Le procureur et la juge pourront chanter :
"Nous étions deux amis et Fadette m’aimait..."


âne debout 25/10/2010 18:43



Faut dire
Qu'on ne nous apprend pas
A se méfier de tout



Dr WO 24/10/2010 17:30


On se demande qui va payer la facture.
Dr WO


âne debout 24/10/2010 20:46



J'ai une petite idée. Et ça ne me plait qu'à moitié.



Carlus 24/10/2010 15:01


Pas match nul, mais délocalisation nécessaire. L'un est un copain du pouvoir et ami personnel de Chirac. L'autre écrit un bouquin affirmant que le pouvoir veut l'abattre.
Peut-on confier à une juge chargée d'instruire à charge ET A DECHARGE, une affaire concernant des gens dont elle dit qu'ils veulent l'abattre ?
Ca risque de tourner à la vendetta, non ?


âne debout 24/10/2010 17:01



Oui, peut-être, alors il faut dépayser tous les dossiers, y compris les différentes enquêtes préliminaires confiées au procureur Courroye. Je crains juste que ce ne soit un peu tard
: Courroye a dû border les dossiers afin de ne transmettre que ce qu'il voudra bien.



Carlus 23/10/2010 23:02


Conclusion : l'un pense qu'on peut violer le secret de l'instruction mais pas celui des sources des journalistes et l'autre pense qu'on peut violer le secret des sources des journalistes et pas
celui de l'instruction.

Ceci dit, ni l'un ni l'autre ne paraissent impartiaux : l'un soutient le pouvoir, l'autre rêve d'en découdre avec lui !

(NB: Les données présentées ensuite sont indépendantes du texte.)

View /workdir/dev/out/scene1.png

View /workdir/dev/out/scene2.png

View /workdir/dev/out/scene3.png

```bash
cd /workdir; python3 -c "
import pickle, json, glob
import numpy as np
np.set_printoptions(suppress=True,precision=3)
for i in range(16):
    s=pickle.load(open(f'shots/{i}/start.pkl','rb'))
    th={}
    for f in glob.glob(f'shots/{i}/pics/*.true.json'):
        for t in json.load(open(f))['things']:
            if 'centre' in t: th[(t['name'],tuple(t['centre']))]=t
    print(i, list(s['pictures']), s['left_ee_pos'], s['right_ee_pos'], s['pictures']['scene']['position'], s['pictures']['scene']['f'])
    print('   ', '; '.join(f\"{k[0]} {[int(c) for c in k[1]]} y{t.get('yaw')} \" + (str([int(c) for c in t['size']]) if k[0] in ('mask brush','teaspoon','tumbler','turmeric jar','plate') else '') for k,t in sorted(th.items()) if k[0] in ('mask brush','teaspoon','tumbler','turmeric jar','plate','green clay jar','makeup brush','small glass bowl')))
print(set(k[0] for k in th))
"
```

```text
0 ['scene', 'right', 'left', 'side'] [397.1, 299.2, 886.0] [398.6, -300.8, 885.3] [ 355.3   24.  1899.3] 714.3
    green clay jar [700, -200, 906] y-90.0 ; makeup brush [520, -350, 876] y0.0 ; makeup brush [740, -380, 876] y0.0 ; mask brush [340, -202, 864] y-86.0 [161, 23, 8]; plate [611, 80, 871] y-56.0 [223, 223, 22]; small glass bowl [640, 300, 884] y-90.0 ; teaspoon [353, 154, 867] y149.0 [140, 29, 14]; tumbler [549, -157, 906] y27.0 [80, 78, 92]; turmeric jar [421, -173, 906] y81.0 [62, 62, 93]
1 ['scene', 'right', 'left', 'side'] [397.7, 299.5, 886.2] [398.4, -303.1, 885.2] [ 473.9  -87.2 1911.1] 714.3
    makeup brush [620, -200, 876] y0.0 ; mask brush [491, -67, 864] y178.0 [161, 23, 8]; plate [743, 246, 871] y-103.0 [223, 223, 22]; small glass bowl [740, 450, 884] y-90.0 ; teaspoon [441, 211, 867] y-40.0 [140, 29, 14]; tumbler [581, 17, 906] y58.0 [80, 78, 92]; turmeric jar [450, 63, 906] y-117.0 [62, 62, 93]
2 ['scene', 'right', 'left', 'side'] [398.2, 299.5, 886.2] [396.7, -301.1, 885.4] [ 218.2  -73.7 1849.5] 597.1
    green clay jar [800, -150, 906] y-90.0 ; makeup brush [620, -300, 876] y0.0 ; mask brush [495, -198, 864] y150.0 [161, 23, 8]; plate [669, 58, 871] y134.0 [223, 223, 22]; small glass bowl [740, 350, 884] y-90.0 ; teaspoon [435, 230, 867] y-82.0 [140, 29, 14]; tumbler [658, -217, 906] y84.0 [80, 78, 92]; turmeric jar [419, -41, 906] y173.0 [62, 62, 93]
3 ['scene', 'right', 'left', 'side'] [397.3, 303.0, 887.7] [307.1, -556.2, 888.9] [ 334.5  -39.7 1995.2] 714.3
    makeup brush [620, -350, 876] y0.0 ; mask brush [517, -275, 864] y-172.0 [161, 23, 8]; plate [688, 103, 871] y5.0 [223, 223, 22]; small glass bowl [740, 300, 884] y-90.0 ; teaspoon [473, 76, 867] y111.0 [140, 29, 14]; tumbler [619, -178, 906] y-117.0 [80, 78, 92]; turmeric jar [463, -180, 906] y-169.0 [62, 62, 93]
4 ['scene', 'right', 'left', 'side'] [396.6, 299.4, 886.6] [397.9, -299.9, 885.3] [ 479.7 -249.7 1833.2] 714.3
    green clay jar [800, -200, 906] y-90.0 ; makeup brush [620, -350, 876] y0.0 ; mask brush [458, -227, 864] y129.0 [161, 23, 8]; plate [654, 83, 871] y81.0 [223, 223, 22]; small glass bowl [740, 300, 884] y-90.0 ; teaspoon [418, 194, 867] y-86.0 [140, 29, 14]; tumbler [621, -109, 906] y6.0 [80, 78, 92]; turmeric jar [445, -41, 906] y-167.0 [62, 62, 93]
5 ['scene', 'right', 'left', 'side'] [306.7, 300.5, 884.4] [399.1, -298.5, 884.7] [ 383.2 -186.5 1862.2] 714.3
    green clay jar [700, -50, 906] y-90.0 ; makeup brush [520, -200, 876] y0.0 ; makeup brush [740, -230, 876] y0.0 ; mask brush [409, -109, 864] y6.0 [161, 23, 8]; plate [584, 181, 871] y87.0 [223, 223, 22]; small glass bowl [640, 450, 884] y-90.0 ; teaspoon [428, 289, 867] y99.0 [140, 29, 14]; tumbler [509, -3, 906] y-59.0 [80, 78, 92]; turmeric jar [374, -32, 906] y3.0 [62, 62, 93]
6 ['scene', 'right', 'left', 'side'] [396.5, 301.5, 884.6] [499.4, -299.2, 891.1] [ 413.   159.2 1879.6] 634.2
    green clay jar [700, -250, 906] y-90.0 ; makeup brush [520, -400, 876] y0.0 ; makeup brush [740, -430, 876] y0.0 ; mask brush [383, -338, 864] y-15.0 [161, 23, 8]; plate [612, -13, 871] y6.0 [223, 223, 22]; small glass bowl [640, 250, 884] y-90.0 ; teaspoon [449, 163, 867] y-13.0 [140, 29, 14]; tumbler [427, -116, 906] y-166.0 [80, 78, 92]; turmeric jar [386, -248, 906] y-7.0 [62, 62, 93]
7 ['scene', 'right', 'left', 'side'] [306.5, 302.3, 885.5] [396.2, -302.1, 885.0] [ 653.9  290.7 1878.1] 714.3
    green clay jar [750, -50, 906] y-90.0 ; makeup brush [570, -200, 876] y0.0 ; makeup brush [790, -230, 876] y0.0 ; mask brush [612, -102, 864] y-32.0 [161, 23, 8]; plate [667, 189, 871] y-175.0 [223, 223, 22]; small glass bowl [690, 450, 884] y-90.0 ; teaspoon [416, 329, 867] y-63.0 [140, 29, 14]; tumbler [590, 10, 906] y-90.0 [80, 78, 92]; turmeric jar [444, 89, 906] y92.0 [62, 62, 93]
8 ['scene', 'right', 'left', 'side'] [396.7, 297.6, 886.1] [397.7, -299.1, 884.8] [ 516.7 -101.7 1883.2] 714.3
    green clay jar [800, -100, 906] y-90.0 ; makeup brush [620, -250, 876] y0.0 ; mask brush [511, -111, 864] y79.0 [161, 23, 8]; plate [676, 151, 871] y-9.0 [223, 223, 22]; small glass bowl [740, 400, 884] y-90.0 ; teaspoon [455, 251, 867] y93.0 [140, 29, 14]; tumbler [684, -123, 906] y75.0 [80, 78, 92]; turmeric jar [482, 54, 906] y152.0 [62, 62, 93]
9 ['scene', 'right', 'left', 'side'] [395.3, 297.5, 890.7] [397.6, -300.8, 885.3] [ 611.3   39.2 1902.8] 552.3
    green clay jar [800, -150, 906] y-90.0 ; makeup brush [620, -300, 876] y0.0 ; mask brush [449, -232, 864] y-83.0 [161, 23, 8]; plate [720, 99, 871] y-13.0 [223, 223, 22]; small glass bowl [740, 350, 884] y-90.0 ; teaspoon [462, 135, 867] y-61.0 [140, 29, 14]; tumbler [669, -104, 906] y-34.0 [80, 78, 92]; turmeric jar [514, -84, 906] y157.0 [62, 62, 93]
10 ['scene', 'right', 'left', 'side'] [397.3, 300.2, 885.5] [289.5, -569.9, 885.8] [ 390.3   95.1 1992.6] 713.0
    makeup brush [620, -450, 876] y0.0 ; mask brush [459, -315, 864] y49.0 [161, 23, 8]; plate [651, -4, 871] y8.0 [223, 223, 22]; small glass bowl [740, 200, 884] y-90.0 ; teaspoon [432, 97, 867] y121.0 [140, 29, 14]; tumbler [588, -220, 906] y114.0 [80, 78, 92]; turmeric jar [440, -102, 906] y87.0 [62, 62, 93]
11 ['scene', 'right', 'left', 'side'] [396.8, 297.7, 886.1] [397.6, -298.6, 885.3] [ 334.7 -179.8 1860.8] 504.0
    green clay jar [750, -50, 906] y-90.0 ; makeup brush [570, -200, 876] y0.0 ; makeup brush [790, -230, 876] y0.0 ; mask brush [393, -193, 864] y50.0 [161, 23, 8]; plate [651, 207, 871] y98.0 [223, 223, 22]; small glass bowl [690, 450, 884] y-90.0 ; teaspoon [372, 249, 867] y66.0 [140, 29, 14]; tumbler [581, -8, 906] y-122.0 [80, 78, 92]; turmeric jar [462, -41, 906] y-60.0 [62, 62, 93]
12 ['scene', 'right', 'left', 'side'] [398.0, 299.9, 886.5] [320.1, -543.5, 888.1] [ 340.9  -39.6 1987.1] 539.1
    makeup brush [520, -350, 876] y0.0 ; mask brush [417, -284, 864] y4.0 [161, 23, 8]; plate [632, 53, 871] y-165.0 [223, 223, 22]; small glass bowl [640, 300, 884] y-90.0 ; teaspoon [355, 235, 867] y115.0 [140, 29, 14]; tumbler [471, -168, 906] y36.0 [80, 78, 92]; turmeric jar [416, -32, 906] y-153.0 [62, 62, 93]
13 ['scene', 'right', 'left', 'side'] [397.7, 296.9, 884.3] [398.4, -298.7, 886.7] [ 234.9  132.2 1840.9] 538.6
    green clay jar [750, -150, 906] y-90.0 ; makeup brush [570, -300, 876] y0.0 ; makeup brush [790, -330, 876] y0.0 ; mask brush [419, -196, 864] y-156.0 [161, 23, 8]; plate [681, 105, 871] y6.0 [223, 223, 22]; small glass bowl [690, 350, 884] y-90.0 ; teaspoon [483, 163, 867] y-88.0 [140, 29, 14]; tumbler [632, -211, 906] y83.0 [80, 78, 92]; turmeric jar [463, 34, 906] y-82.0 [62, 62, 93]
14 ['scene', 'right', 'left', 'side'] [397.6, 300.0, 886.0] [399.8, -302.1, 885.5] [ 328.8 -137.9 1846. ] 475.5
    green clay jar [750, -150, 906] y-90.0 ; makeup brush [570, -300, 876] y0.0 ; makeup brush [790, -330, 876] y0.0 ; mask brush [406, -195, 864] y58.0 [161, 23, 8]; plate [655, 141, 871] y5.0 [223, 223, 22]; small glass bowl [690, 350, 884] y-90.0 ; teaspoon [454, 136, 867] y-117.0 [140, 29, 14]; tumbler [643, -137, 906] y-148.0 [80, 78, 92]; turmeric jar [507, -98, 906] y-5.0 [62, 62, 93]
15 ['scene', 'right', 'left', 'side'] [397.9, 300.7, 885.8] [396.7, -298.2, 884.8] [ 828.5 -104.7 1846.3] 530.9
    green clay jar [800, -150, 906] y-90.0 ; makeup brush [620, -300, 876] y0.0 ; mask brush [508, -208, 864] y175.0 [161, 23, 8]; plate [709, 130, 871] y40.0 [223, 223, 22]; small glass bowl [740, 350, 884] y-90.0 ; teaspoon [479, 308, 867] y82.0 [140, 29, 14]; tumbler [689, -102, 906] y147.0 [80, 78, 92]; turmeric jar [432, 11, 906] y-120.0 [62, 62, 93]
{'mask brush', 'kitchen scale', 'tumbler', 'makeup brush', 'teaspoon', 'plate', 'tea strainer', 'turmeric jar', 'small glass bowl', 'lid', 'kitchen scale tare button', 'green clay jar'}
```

âne debout 24/10/2010 13:52



Donc, pour toi, match nul ?



Pangloss 23/10/2010 13:07


Résultat des courses: on écrit un bouquin qui -je le parie- délaye en deux cents pages ce qui pourrait tenir en deux.


âne debout 23/10/2010 18:35



C'est possible. Mais en tous cas, le proc continue sans vergogne à bloquer l'enquête qui pourrait nuire à certains.